Wednesday, November 9, 2011

A Collision with Insecurity

“I, Nebuchadnezzar, was at home in my palace, contented and prosperous.” Daniel 4:4

Contented and prosperous’…two pursuits that seem to elude us as we chase them through life. Capturing these ghosts is as hard as identifying what makes up these words. The bottom line of this pursuit is our belief that they will bring us security.

In our lives, we all build palaces surrounding those beliefs of what it is that will secure our happiness. We build things and relationships around those who feed our insecurities giving us doses of our prescribed fixes. For me, my insecurity has always dealt with attainment of the approval and love of others. Very early in life, I decided that the more I did for people the better the chance they would approve of me. The problem came when I entered a season where my insecurity had a head-on collision with another person’s insecurity.

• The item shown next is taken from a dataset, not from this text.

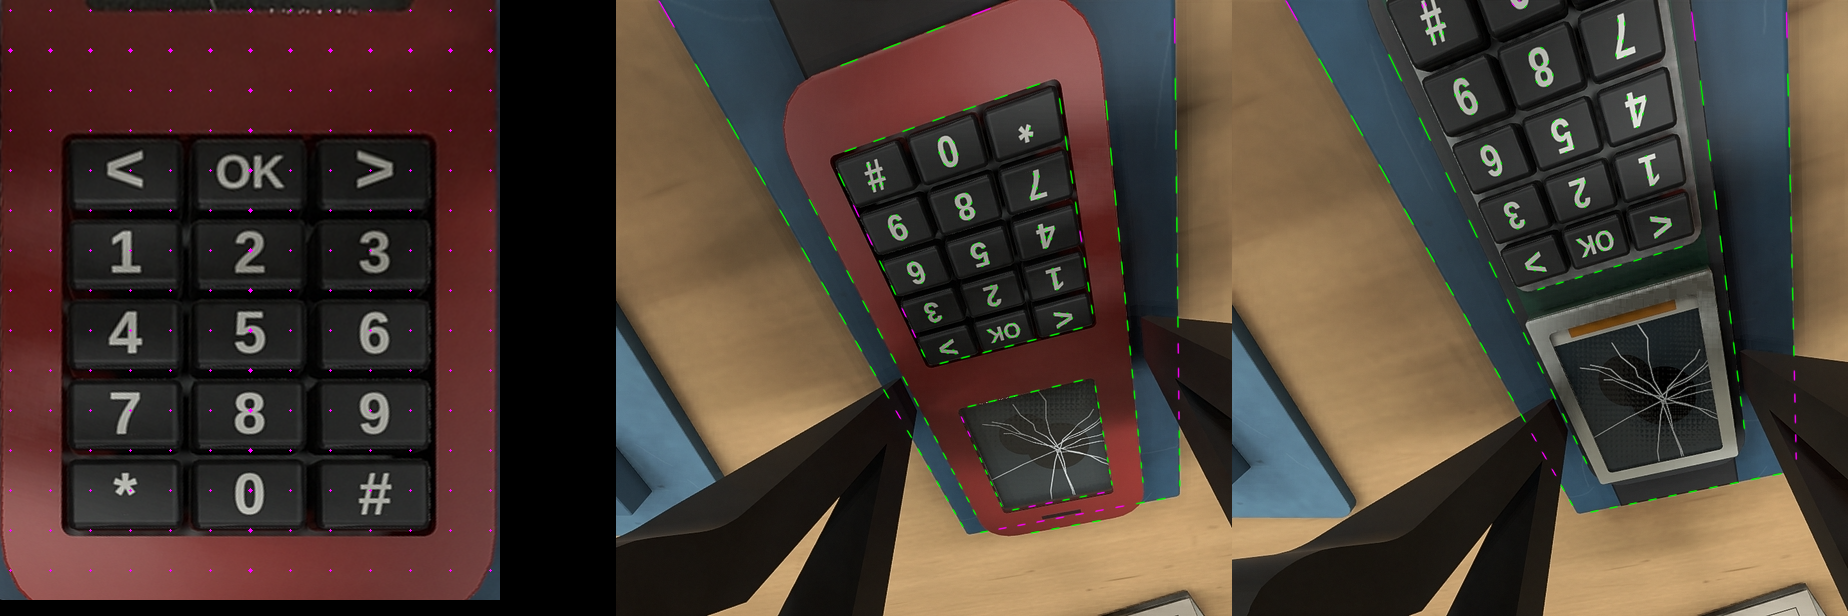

The more I served in that season in attempts to get my insecurity fix the more it triggered her life-long insecurity. I was consistently attacked verbally and emotionally and had never worked so hard serving in my entire life. This cycle continued for almost a year…nobody was receiving their dose of medicine.

It wasn’t until I surrendered my emotional condition to God that He was able to prescribe the perfect medicine…His love and approval no matter what. I gave myself permission to accept the fact that not everyone is going to love me or even like me. God showed me in that season that my service should be measured against the approval of God, not man. He freed me up from an emotional condition that I had nursed my entire life. ‘Am I now trying to win the approval of men, or of God? Or am I trying to please men? If I were still trying to please men, I would not be a servant of Christ.’ Gal. 1:10.

Seeking the approval of others over the approval of God will no longer reside in my palace. My content and security will be in the Lord alone. ‘My soul finds rest in God alone…He alone is my rock…he is my fortress.’ Psalm 62:1-2

I, Brenda, am at home in my palace in Him, contented and prosperous!